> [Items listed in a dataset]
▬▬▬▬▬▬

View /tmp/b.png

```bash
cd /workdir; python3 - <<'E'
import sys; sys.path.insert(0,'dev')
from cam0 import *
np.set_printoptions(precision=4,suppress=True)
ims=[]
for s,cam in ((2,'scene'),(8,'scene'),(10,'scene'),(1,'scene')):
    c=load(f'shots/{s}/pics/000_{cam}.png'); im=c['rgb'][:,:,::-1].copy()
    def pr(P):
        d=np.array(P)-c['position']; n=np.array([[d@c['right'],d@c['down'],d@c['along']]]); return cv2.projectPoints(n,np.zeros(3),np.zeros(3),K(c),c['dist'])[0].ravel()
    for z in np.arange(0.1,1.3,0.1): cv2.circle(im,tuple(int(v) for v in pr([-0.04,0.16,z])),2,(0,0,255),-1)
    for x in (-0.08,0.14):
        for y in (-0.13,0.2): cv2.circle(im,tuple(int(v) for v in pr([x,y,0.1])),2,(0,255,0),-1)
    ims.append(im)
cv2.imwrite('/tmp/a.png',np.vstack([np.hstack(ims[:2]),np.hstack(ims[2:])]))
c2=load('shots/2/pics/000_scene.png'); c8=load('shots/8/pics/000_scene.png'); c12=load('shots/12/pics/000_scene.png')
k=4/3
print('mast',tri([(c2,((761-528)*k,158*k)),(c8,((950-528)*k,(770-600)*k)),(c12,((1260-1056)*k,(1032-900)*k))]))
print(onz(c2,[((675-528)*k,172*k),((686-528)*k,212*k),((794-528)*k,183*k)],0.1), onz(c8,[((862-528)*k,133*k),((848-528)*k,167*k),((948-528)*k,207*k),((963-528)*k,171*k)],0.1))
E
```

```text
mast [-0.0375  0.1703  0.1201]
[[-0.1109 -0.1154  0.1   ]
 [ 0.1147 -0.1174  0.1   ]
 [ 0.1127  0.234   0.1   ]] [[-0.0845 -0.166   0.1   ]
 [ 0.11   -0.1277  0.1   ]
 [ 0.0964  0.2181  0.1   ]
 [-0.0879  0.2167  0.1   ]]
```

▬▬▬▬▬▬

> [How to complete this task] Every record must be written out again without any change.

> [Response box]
View /tmp/b.png

```bash
cd /workdir; python3 - <<'E'
import sys; sys.path.insert(0,'dev')
from cam0 import *
np.set_printoptions(precision=4,suppress=True)
ims=[]
for s,cam in ((2,'scene'),(8,'scene'),(10,'scene'),(1,'scene')):
    c=load(f'shots/{s}/pics/000_{cam}.png'); im=c['rgb'][:,:,::-1].copy()
    def pr(P):
        d=np.array(P)-c['position']; n=np.array([[d@c['right'],d@c['down'],d@c['along']]]); return cv2.projectPoints(n,np.zeros(3),np.zeros(3),K(c),c['dist'])[0].ravel()
    for z in np.arange(0.1,1.3,0.1): cv2.circle(im,tuple(int(v) for v in pr([-0.04,0.16,z])),2,(0,0,255),-1)
    for x in (-0.08,0.14):
        for y in (-0.13,0.2): cv2.circle(im,tuple(int(v) for v in pr([x,y,0.1])),2,(0,255,0),-1)
    ims.append(im)
cv2.imwrite('/tmp/a.png',np.vstack([np.hstack(ims[:2]),np.hstack(ims[2:])]))
c2=load('shots/2/pics/000_scene.png'); c8=load('shots/8/pics/000_scene.png'); c12=load('shots/12/pics/000_scene.png')
k=4/3
print('mast',tri([(c2,((761-528)*k,158*k)),(c8,((950-528)*k,(770-600)*k)),(c12,((1260-1056)*k,(1032-900)*k))]))
print(onz(c2,[((675-528)*k,172*k),((686-528)*k,212*k),((794-528)*k,183*k)],0.1), onz(c8,[((862-528)*k,133*k),((848-528)*k,167*k),((948-528)*k,207*k),((963-528)*k,171*k)],0.1))
E
```

```text
mast [-0.0375  0.1703  0.1201]
[[-0.1109 -0.1154  0.1   ]
 [ 0.1147 -0.1174  0.1   ]
 [ 0.1127  0.234   0.1   ]] [[-0.0845 -0.166   0.1   ]
 [ 0.11   -0.1277  0.1   ]
 [ 0.0964  0.2181  0.1   ]
 [-0.0879  0.2167  0.1   ]]
```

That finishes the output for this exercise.